The new zone calls for preserving 70% of the property as open space. It also includes rain gardens, irrigation technology and maintains tidal wetlands while accounting for storm surge and sea level rising because of climate change.

Hempstead Councilman Anthony D’Esposito, who represents the district with Councilman Bruce Blakeman, said the town had met with the villages to discuss creating a park district, but could not determine how much it would cost to buy the land and the taxes required to maintain it.

D’Esposito said the town’s contracted firm, Cameron Engineering, addressed concerns from residents to control traffic and issues that could arise with adding hundreds of new homes served by police and fire departments.
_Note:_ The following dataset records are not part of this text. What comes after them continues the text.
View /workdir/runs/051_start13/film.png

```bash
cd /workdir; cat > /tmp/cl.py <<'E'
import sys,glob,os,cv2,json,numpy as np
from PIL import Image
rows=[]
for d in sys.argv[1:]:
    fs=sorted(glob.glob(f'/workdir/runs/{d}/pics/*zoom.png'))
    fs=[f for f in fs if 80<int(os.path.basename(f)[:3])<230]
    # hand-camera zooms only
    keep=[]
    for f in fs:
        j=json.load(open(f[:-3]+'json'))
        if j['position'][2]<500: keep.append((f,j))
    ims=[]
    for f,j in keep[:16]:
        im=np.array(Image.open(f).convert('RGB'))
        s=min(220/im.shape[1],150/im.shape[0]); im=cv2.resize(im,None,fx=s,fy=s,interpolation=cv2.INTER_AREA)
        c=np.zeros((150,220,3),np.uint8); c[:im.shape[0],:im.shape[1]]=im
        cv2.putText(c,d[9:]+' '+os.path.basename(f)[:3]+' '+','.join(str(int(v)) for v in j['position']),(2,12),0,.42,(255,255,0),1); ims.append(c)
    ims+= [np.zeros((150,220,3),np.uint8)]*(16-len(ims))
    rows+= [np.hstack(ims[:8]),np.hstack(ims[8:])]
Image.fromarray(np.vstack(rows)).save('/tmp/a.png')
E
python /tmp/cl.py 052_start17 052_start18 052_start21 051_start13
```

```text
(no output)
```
The villages voted on the plan simultaneously within days of the town board’s vote. D’Esposito said the golf course was maintained as part of historical value in the community. D’Esposito said the town followed all protocols and saw “no benefit to meeting with developers.”

“I think we’ve heard from all of our Five Towns neighbors. Anyone here knows traffic is an issue and with concerns of overcrowding, we didn’t think what’s in place now and the infrastructure could support adding another 300 homes,” D’Esposito said. “We tried to protect as much open space as we could.”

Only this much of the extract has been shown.